I was thinking about prayer last night. Maybe many of you are like me and you get a lot of your praying in at night. I started pondering that the reason God asks us to pray is that it does make some sort of difference. I do not believe God would ask us to participate in an exercise of futility. God wants us to pray. I don’t think it’s always to change the external world directly. It could more change the internal world that will in turn change the external world.
My mind immediately cries out then that it would be great to know the best way to pray. I immediately think then that we have been told how to pray. I do not believe the Lord’s prayer is a prayer that we repeat vainly. (Interesting isn’t it that we are told to avoid vain repetition, yet we vainly repeat the Lord’s Prayer often.) Thus, I want to spend the next few blogs looking at the Lord’s Prayer.

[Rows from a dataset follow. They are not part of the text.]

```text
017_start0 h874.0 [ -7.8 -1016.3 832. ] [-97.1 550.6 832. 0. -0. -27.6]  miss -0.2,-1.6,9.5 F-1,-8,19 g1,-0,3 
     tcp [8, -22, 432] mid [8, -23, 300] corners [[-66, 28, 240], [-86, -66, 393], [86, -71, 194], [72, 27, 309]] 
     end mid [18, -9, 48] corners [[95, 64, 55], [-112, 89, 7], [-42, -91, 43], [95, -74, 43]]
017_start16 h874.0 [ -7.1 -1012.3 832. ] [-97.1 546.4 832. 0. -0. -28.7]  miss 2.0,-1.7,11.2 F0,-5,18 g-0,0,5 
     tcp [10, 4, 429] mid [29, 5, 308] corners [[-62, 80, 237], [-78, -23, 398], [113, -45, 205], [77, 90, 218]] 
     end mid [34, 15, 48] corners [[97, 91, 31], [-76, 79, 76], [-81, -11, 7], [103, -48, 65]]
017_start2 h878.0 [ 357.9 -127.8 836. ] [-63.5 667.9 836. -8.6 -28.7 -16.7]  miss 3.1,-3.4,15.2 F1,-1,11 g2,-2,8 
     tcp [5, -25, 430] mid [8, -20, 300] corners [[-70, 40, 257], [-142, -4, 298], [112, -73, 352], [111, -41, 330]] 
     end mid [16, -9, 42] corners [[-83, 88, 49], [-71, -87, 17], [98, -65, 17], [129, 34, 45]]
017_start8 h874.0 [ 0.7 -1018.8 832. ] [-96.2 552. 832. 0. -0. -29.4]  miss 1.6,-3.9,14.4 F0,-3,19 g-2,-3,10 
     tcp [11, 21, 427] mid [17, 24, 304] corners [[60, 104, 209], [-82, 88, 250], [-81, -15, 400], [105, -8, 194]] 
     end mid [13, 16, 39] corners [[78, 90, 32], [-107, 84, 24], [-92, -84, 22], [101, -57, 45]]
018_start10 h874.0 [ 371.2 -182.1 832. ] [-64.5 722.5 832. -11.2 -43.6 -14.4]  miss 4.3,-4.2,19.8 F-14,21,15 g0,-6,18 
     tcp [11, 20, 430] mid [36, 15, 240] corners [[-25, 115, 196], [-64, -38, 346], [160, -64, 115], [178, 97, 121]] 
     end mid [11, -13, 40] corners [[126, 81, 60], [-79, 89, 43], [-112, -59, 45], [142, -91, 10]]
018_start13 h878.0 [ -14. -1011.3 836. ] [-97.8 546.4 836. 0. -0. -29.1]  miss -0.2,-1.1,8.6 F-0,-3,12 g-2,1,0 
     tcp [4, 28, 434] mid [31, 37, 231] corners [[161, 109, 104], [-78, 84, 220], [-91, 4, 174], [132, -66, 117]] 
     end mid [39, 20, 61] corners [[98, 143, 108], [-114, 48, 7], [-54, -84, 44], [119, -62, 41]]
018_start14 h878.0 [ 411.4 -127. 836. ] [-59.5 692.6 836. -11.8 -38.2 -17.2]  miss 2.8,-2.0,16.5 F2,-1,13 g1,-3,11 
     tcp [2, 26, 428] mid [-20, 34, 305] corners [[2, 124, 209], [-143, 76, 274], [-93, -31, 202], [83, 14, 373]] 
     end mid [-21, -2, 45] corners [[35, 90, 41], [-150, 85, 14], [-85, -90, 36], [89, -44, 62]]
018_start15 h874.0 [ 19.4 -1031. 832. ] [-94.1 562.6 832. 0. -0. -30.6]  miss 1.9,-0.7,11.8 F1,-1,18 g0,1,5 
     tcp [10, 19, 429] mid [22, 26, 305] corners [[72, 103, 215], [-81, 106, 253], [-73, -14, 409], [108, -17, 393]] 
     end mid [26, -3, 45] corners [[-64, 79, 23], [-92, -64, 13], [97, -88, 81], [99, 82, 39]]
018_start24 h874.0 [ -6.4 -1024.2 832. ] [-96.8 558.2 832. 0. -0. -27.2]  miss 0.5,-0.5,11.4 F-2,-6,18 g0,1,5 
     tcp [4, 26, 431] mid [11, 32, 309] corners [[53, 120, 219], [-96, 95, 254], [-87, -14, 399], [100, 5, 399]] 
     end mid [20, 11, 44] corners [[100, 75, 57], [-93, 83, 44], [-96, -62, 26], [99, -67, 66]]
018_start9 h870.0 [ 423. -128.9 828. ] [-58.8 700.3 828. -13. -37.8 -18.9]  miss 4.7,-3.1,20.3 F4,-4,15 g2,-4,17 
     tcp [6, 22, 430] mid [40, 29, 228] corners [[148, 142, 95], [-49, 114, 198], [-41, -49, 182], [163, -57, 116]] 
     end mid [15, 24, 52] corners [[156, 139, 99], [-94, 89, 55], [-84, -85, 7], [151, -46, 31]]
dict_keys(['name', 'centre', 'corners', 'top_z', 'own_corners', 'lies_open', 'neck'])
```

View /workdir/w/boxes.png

It begins with “Our Father.” (Interestingly, the only part of the Lord’s Prayer that the Jesus Seminar put in red in their five gospels work.) What does it mean to how we pray when we are told that we are to begin with “Our Father?”
The first thing to notice is that this is an address to someone outside of ourselves. Meditation is spoken of in Scripture, but it is not in the sense that the Easterners would consider it. In pantheistic systems, meditation is more for looking inward. For the Christian, meditation and prayer are focused on that which is outside ourselves, which would be God.
I also notice that this is done in a community context. This is not saying “My Father.” This is saying “Our Father.” Unfortunately, we don’t tend to do well with group prayer. The only time I see a real group prayer usually is with my Bible Study group where we’re all close-knit. In other cases, we’re too rushed and we just give a general prayer. (How many times do you think you could just quote the prayer that will be said at Thanksgiving?)
If we are to pray biblically, then we need to be open with each other. Of course, this is hard for us to do today. What if somebody thinks less of me? How do I know I’m not the only one going through this? Won’t I be embarrassed? Does anybody really care about what I’m going through?
Considering that last one, if no one really cared, first off, you wouldn’t care. Secondly, why should you pray because that assumes that God cares. Thus, you already have two that do care. Why are you to automatically assume no one else cares? Finally though, if God does care about something, it seems that everyone else who thinks something doesn’t care is wrong.
Thus, we need to be with our community. When we are with our community, we also need to be praying. Could this be one reason why churches don’t grow though? There really is no connection? You can walk into a room with your “church family” and feel like no one knows what’s going on.
Who are we to pray to? Our Father. This is a truly amazing claim. Jesus is the one who told us to address God as Father and he used regularly the term “abba” which would be “Daddy.” This was reserved for intimate conversation. Indeed, prayer is intimate conversation.
We are told the Father loves us. We are told the Father cares for us. However, one thing we need to remember is that the Father wishes for us to be like him as well. We are not naturally his. We are his by adoption. He did not have to save any of us. He chose to save some of us though. That can be believed whether one is a Calvinist or Arminian. None would be saved unless God wanted to offer salvation.
Maybe we need that image in mind when we pray. God is the Father and not the grandfather. A grandparent might often spoil their kids, but a Father doesn’t. The Father loves us, but he also disciplines us. He’s love, but he’s also holiness. We don’t have command over the Father. The Father has command over us.
Thus, we have two words in a prayer. So much more could be said. I believe a whole volume could be written on these words. I hope I’ve said enough tonight to get you thinking though.